The rise to the summit of Luke Donald

The year has been one of highs and lows, but the Englishman tees off at The Earth course today having unassumingly made his way to the top.

Luke Donald plays a shot from the rough around the 18th green during a practice round prior to the Dubai World Championships on the Earth Course.
Powered by automated translation

DUBAI // If Luke Donald is ahead on the leader board when the last putt rolls in at the Earth Course on Sunday, he will have won the Dubai World Championship to end the season top of the PGA and European Tour money lists, as well as the world rankings.

Donald, who turned 34 on Wednesday, will also have seen his bank balance swell by €9 million (Dh44.4m) over the calendar year.

Yet the Englishman knows that golf is just a job, albeit a nice one. Last month his father, Colin, died suddenly just days before his second daughter, Sophia Ann, was born, all the plaudits and fame Donald has received in what has been a dream year became irrelevant.

"I took five weeks off after my dad's passing and daughter's birth," he said. "There was a wide range of emotions, something you can never prepare for, and just very sad.

"I lost a good friend in my dad. He was someone who brought me up in a proper way. He was never really as concerned about my golf as he was with me being a decent person, someone with good morals and values.

"It's been very tough. I'm sure my dad will be there with me on Sunday and it would nice to win this one for him. Golf was never the priority with him as he just brought me up the right way.

"We didn't play together a lot, but he would take me out sometimes at 7am before school to play a few holes. I have fond memories of that. His big line was that he taught me everything I know. He always took credit for my success."

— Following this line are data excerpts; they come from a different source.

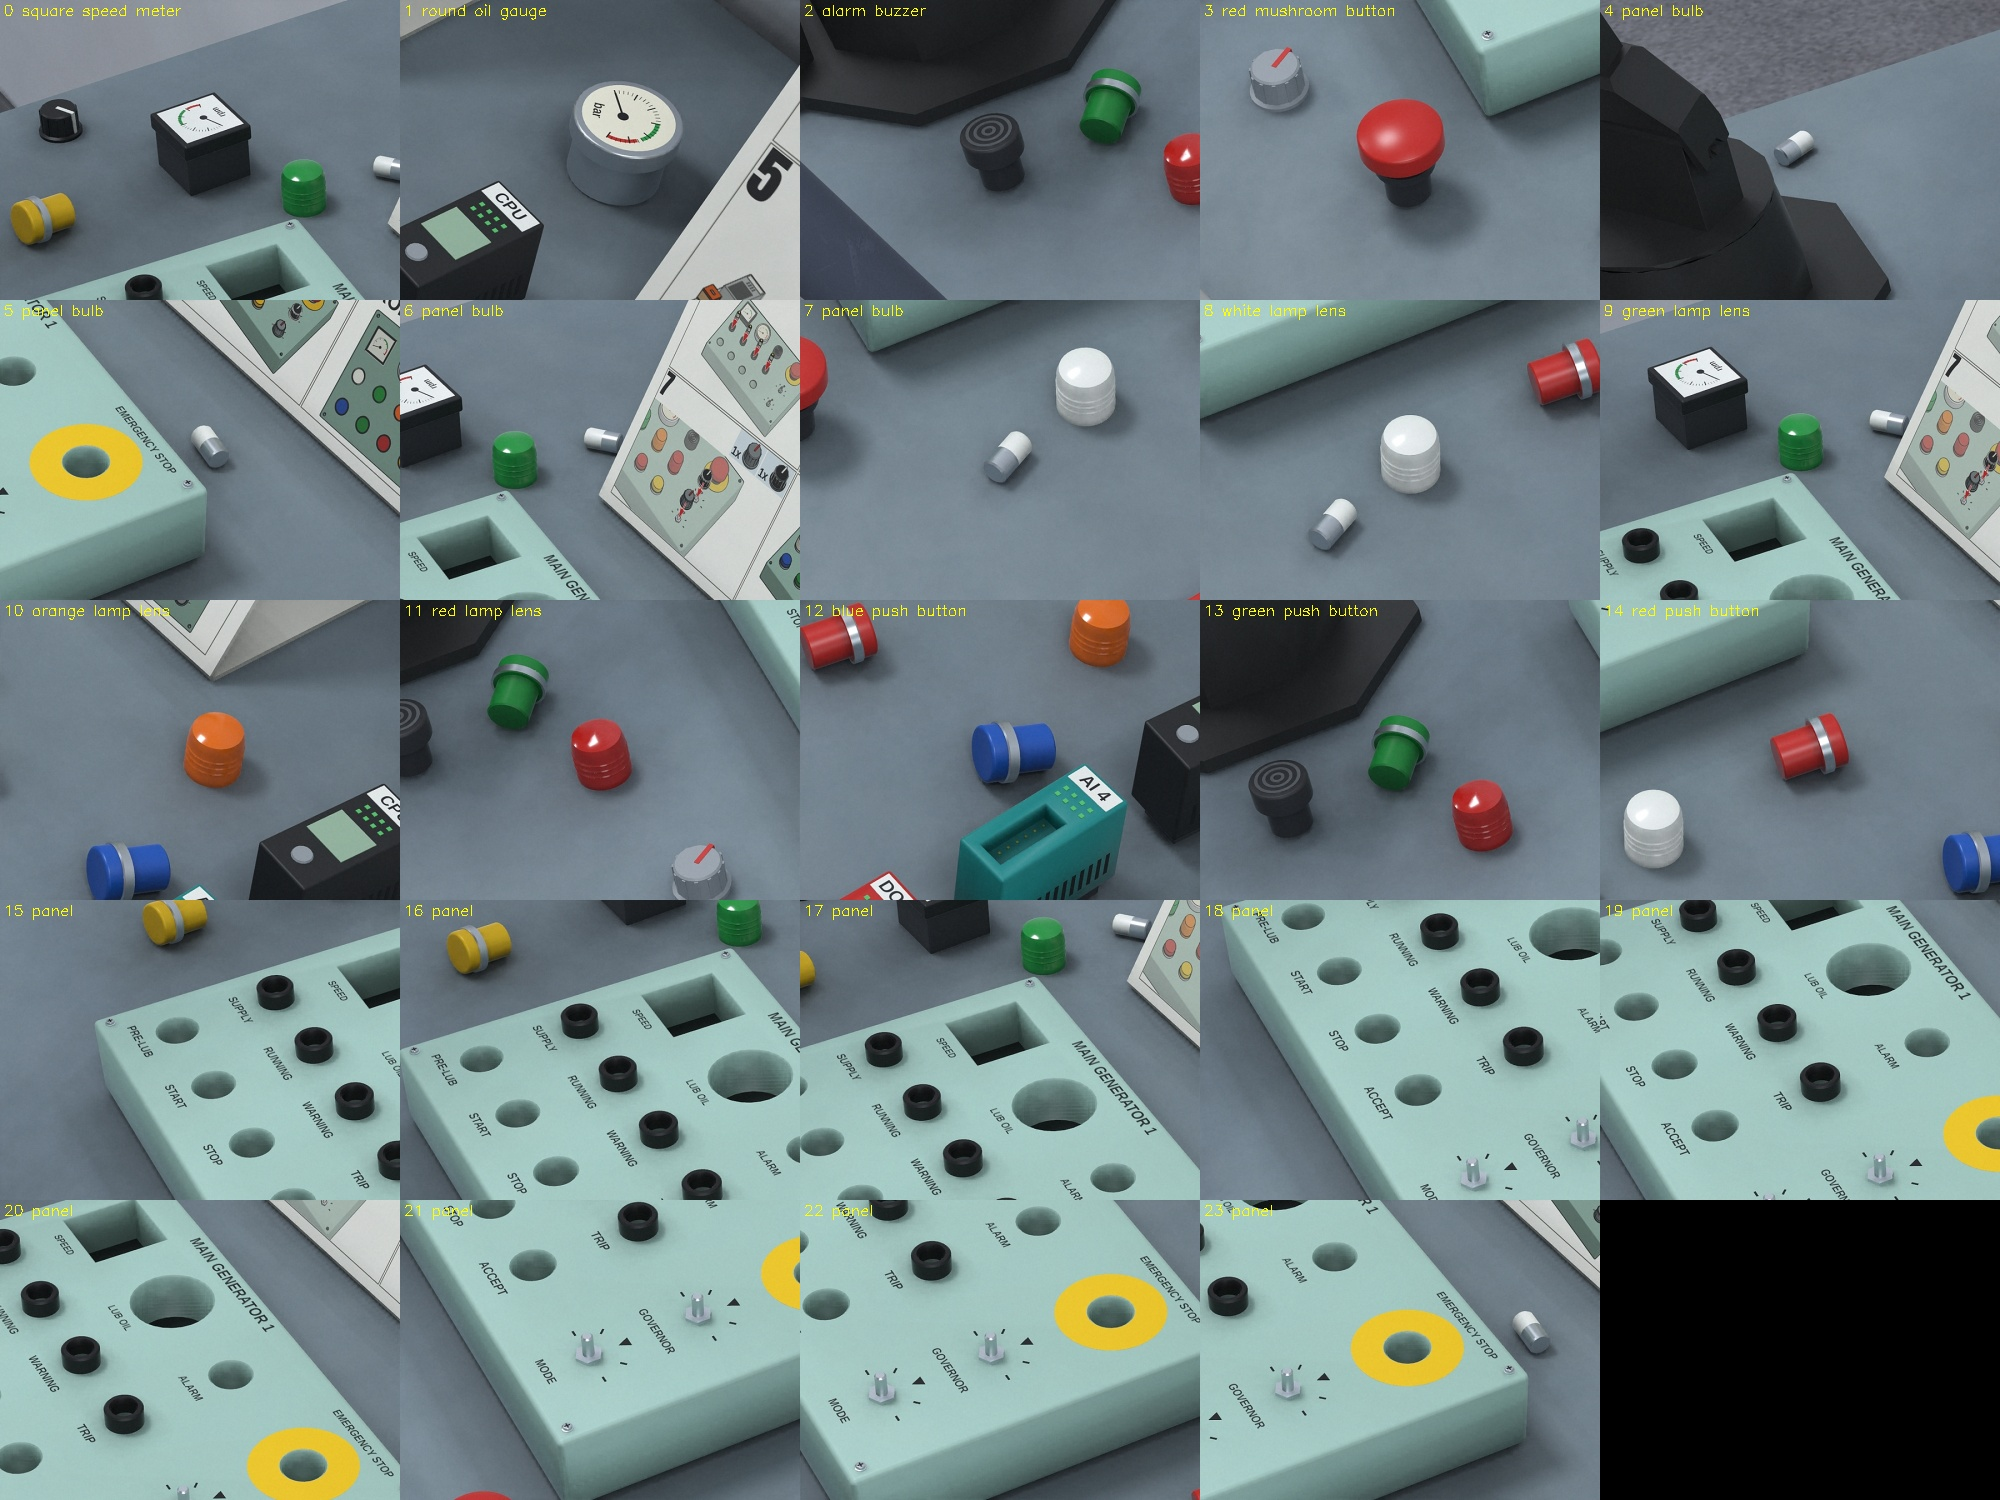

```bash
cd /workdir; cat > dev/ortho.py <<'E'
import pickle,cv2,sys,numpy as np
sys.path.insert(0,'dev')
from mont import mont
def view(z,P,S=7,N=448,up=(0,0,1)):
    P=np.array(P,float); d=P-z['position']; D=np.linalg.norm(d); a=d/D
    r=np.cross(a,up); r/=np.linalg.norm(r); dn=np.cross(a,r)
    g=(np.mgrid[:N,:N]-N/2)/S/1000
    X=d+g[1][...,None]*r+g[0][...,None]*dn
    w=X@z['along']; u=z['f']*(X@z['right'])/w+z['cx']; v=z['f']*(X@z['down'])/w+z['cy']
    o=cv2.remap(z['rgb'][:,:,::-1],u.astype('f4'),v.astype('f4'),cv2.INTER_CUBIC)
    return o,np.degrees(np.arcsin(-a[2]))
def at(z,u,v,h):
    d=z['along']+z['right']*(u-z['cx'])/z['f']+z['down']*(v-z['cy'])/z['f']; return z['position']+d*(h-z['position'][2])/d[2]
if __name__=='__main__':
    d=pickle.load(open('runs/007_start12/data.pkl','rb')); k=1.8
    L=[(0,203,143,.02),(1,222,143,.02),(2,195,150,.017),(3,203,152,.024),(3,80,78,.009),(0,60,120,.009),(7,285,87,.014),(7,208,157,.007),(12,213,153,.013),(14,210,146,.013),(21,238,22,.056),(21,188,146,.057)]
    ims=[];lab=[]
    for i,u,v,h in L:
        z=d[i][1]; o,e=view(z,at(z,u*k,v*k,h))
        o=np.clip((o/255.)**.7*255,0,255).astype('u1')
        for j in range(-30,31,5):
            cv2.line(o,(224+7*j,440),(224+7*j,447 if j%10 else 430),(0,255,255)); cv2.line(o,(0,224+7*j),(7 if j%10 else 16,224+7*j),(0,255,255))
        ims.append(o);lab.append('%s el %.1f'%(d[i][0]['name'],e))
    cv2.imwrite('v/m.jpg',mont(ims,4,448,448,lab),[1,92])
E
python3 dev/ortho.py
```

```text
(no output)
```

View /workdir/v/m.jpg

Donald has been at the top of his game over the past 12 to 18 months.

His upbringing is perhaps one reason why he has shunned the spotlight for many years.

And there was a time when he would not have been prepared to be the best player on the planet.

"I was working with Jim Fanning [the coach] in 2006 and he straight up asked me if I wanted to be No 1," Donald said. "At that point, watching what Tiger Woods was going through, I said 'not really'.

"But I'm quite comfortable being No 1 because it's not changed too much. When Lee Westwood became No 1, and his life didn't change, it was then that I thought I wanted it."

Donald had to win the Children's Miracle Network Classic in October to beat Webb Simpson for the PGA order of merit title, which he did with a final day round of 64 that included six successive birdies.

It was a staggering performance and rightly earned him plaudits.

"The fact is, playing against the best player in the world, he's going to do something great like that most of the time, and he did," Simpson said after that event.

Donald is respected in golfing circles and the phrase "Luke Donald Disease" - which was dreamt up because he kept finishing in the top 10 without challenging for a win - is now redundant.

"He has the best short game I have ever seen," Colin Montgomerie said earlier this year. "Is Luke a better player than I was at my peak? Oh, absolutely."

Not a bad compliment coming from a man who won the European Order of Merit a record eight times, including seven in a row in the 1990s.

Speaking to The Independent earlier this year, the great Jack Nicklaus said: "There isn't anybody who spends more time working on his golf game than I've seen in Luke.

"He spends his time chipping and putting, chipping and putting, and I mean he wears out the practice greens. The effort he has put into it has been rewarded."

Donald's low profile is perhaps one reason why he seems to receive less attention from the press and the galleries than other golfers. So does this treatment bother him?

"Yes and no," Donald said. "I think everyone wants to be validated for what they have done and be respected for that. But I do enjoy living a normal life and not being distracted.

"Sometimes I do want more recognition, but in other ways, when I'm outside golf, I can do whatever I need to and not get bothered by people.

"Maybe it's something to do with my personality. I'm not outspoken and don't believe in hyping up the crowd. I just want to go out there and do the best job I can."